Como he dicho, retrocedí un paso, y después otro, mas ninguno de los hombres mono se movió para detenerme. Entonces me acordé de Terminus Est. De haber escapado de la más frenética de las batallas, me hubiera despreciado a mí mismo si la hubiera dejado atrás. Irme indemne y sin ella era más de lo que yo podía soportar. Comencé a avanzar de nuevo, buscando el destello del acero a la luz de la Garra.

Entonces las caras de aquellos extraños y encorvados hombres parecieron iluminarse, y comprendí lo que esperaban de mí: que yo quisiera quedarme con ellos, de modo que la Garra y la radiación azul fueran suyas para siempre. Cuán terrible parece ahora, cuando escribo estas palabras sobre el papel; sin embargo, creo que no fue así en la realidad. Aunque de apariencia bestial, en la brutalidad de cada cara había una expresión de adoración, de manera que pensé, como ahora lo pienso, que si en muchos aspectos son peores que nosotros, estas gentes de las ciudades escondidas bajo Urth son mejores en otros, habiendo recibido la bendición de una fea inocencia.

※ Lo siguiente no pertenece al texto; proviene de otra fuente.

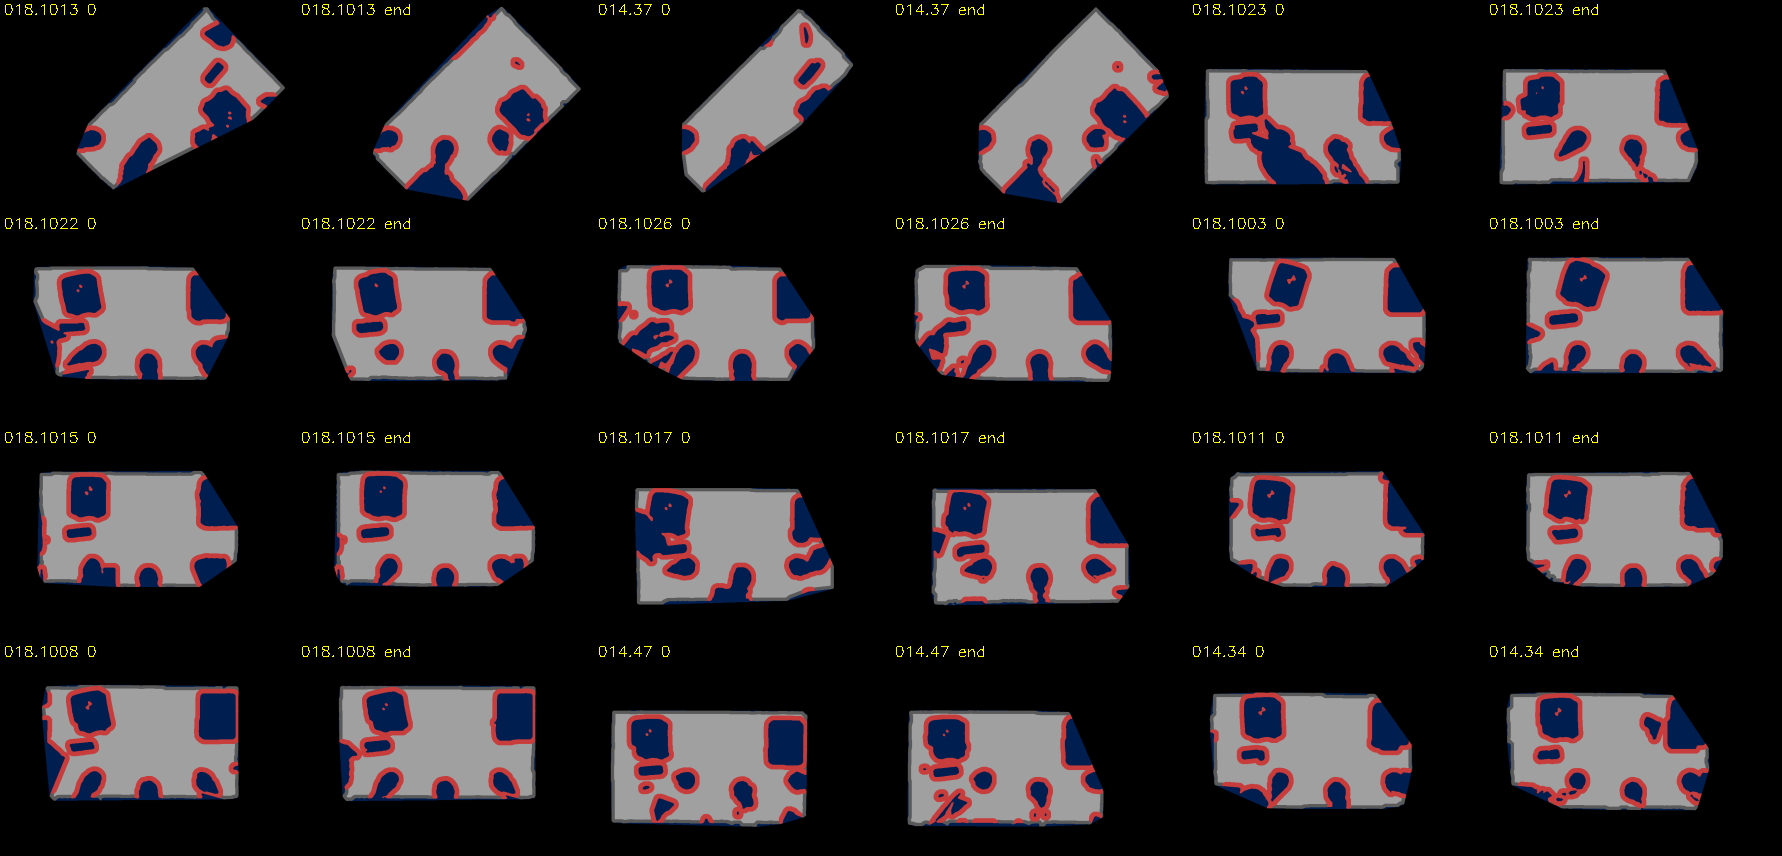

Busqué de un lado a otro, de orilla a orilla, pero no vi nada, aunque me pareció que la Garra despedía una luz más y más brillante hasta que al fin cada diente de piedra que colgaba del techo cavernoso echó una sombra de nítidos y acusados contornos negros. Por fin grité a los hombres que se arrastraban: —Mi espada… ¿Dónde está mi espada? ¿La tiene alguno?

Yo no les hubiera hablado de no haberme encontrado medio frenético por el miedo de perderla; pero ellos parecieron entenderme. Comenzaron a murmurar entre ellos, y a hacerme señales, aunque sin levantarse, para indicarme que ya no pelearían, alargándome las cachiporras y lanzas de afilado hueso para que yo las cogiera. Entonces, por encima del murmullo del agua y del farfulleo de los hombres mono, oí un nuevo sonido, y en seguida ellos callaron. Si un ogro fuera a comerse los pilares mismos del mundo, el crujir de sus dientes hubiera hecho exactamente el mismo ruido. El cauce de la corriente, donde yo aún permanecía, tembló bajo mis pies, y el agua, que había estado tan clara, se cargó levemente de sedimento, de modo que pareció como si una cinta de humo avanzara por ella serpenteando. Lejos de las profundidades se oyó un paso que podía haber sido el de una torre en el Día Final, cuando se dice que todas las ciudades de Urth avanzarán para ir al encuentro del amanecer del Sol Nuevo.

A continuación se oyó otro paso.

Los hombres mono se levantaron en seguida, y agachados huyeron hacia el extremo más lejano de la galería, silenciosos ya y rápidos como los murciélagos que cortaban el aire. La luz se fue con ellos, y me pareció, como ya lo había temido, que la Garra había brillado para ellos y no para mí.

Un tercer paso vino de debajo de la tierra, y con él se apagó el último resplandor; pero en ese instante, en ese último resplandor, vi a Terminus Esi en lo más profundo del agua. Me doblé en la oscuridad, metí la Garra de nuevo en mi bota, y cogí mi espada; y al hacerlo, descubrí que el entumecimiento de mi brazo había desaparecido, y que ahora parecía tan fuerte como antes de la pelea.

Sonó un cuarto paso y me volví para huir, tanteando delante de mí con la espada. Creo que ahora sé a qué criatura invocamos desde las raíces del continente; pero entonces no lo sabía, y no sabía si fue el rugir de los hombres mono, o la luz de la Garra o alguna otra causa lo que la despertó. Sólo sabía que muy debajo de nosotros había algo ante lo cual los hombres monos, a pesar de su número y de lo terrorífico de su aspecto, se desperdigaban como chispas al viento.